Отец некоторое время хорохорился: «Как я покину коллектив? Парторганизацию? Не хочу становиться на партучёт в домоуправлении…»
Так он хныкал, пока не исполнилось 50 лет со дня его вступления в ВКП(б). Получил звание ветерана партии, почётный значок и пенсию, почти равную маминой. Свой первый нерабочий день он отметил тем, что впервые в жизни купил маме торт, мне – пачку копировальной бумаги для пишущей машинки и авторучку, себе же – банку тихоокеанской сельди.
— Нет ничего лучше картошечки с селёдочкой! – в который раз приговаривал он после того, как, попробовав торт, нетерпеливо открывал консервным ножом заветную банку.
По утрам я работал в своей комнате, слышал, как за закрытой дверью протекает жизнь родителей. И радостно и печально было слышать – вот мама наливает воду в чайник, вот отец выходит к лифту, чтобы спуститься к почтовому ящику за «Правдой»… Часто он приносил письма для меня – от авторов, чьи рукописи я похвалил в своих рецензиях, от тех людей, с которыми давно подружился, колеся в командировках.
Попадались и повестки, приглашавшие на разного рода собрания секции поэтов Союза писателей.
Почти не посещал.
Зато повадился брать книги и журналы в библиотеке Союза. Кажущаяся бессмысленность жизни, её неразагаданная тайна стояла передо мной вечным знаком вопроса.
Листая в журналах напечатанные там романы и повести, я отчётливо видел, что их авторам, в сущности, не о чем сказать. Кто лучше, кто хуже, они продолжали описывать то, что и так всем известно. «Философы», критики жонглировали цитатами из Маркса, Сартра, Фрейда, давили читателя эрудицией. Но не было живой воды в этой мертвечине.
Заведующая библиотекой с сочувствием отнеслась к моим поискам. Она стала приносить мне откуда–то из сейфа, где хранился «запретный фонд», книги, которые не значились в каталоге.
Кроме того, я исхитрился получить доступ в закрытый фонд библиотеки имени Ленина. Прочёл и законспектировал некоторые сочинения Бердяева, Лосского и других религиозных философов. Там же в курилке однажды разговорился с одним очкастым малым, ошеломившим сообщением, что дома в его библиотеке имеется некая подробная карта с обозначением всех пространств, куда попадает душа человека после смерти. Называется «Тибетская книга мёртвых». И он может её продать.
Так я очутился в трёхкомнатной квартире, сплошь заставленной книжными полками. За стёклами полок тесными рядами стояли переплетённые в одинаковые красные обложки с золотыми буквами названий сочинения мистиков всех времён и народов.
Я приобрёл «Тибетскую книгу мёртвых», трактаты Сведенборга и «Многообразие религиозного опыта». На большее моей пенсии не хватило.
Уже собирался уходить, когда продавец мистики завёл меня в ванную, шёпотом сообщил:
— Соседи, стоит пустить воду, подливают в неё какой–то яд, хотят отравить… Третий месяц не моюсь. Писал в домоуправление, в милицию – никаких мер. Что делать?
— А семья у вас есть?
— Видите ли, жена заряжена так же, как я, мы отталкиваем друг друга.

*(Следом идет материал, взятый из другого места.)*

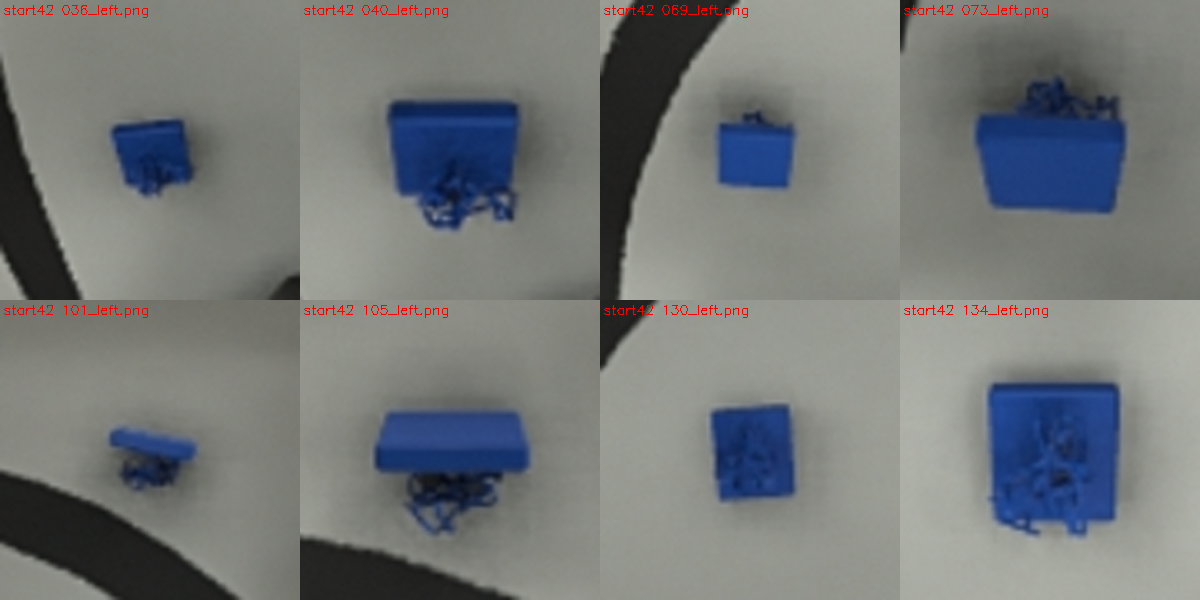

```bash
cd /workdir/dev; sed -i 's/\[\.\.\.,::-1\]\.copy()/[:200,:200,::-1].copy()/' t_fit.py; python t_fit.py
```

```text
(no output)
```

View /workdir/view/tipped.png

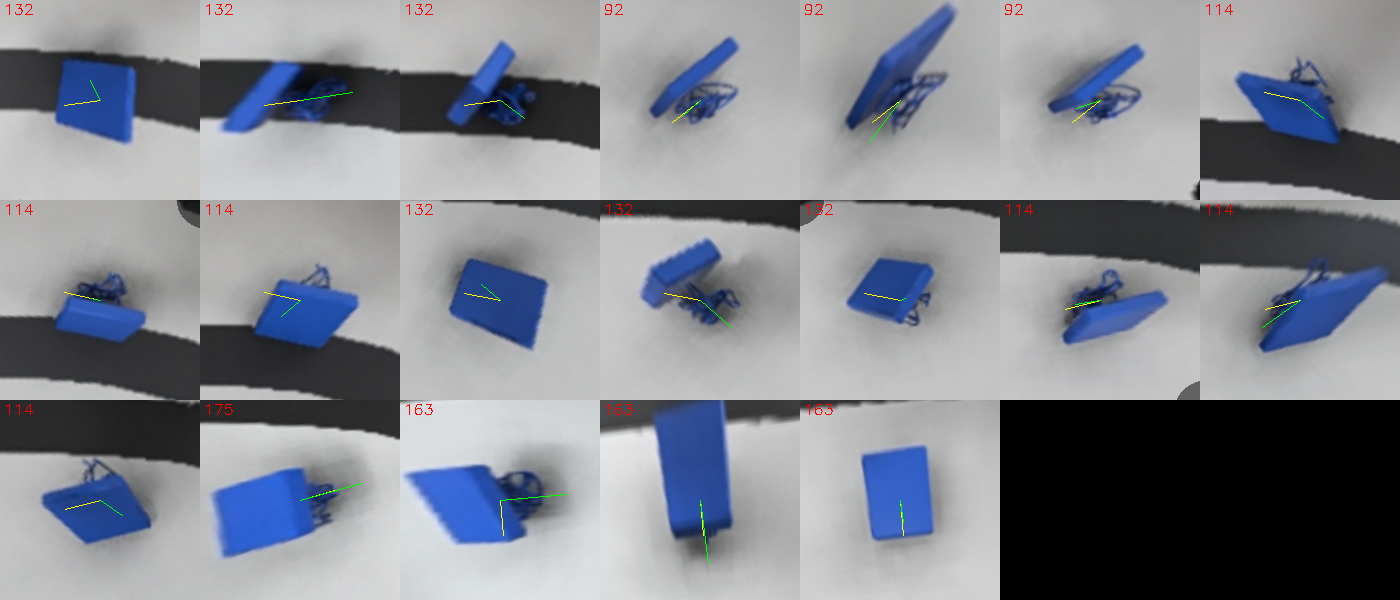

— Понятно. Извините, должен идти.
Книги, приобретённые у этого человека с мозгами набекрень, показались мне чрезвычайно интересными, Особенно «Многообразие религиозного опыта». Что–то во мне они объясняли.
«Если человек готов, появляется гуру», – говорят индусские мудрецы.
Как–то утром позвонил знакомый журналист из отдела экономики «Литературной газеты» с предложением слетать в Таджикистан, написать очерк о строительстве алюминиевого завода. А вечером я впервые открыл дверь двухэтажного флигеля в Фурманном переулке, где помещалась «Лаборатория биоэнергетики при обществе имени Попова». Обо всё этом тоже рассказано в «Здесь и теперь».
Так неисповедимым путём за один день в очередной раз резко изменилось течение моей жизни.
Знаю, знаю, просто слышу, что подумал читатель, приступая к этой главе: «Опять он будет хвастаться своей девочкой, своей Никой–Вероникой».
Буду.
В утешение тем, у кого нет ребёнка, кто по какой–либо причине испытывает чувство горечи, сообщаю: здесь, в отличие от всех других глав, вообще меняется ход повествования.
Приторможу открывать новую страницу моих путешествий и приключений, чтобы и ты, доченька, не ведающая, что такое страх, поняла, в каком напряжении, под каким невидимым колпаком жили люди.
Как раз в тот день, когда я с безрассудной отвагой должен был в семь часов вечера переступить порог лаборатории биоэлектроники на самом деле – полуподпольного исследовательского центра по изучению парапсихологии, а ночью вылететь в столицу Таджикистана – Душанбе, Бог напоследок подверг меня искушению.
…Навстречу сеявшемуся с неба дождю со снегом шумно вздымались струи фонтана. Здесь, в сквере у Большого театра было пусто. Зато вокруг на тротуарах, за стволами чёрных, угрюмых деревьев, в отсветах утренних фонарей торопливо струились разноцветные зонтики. Я поднял воротник плаща и подумал, что, если бы кто–нибудь выключил сеющий водяной пылью фонтан, стало бы не так знобко. Но фонтан бил. Бессмысленно и роскошно.
А она всё не шла…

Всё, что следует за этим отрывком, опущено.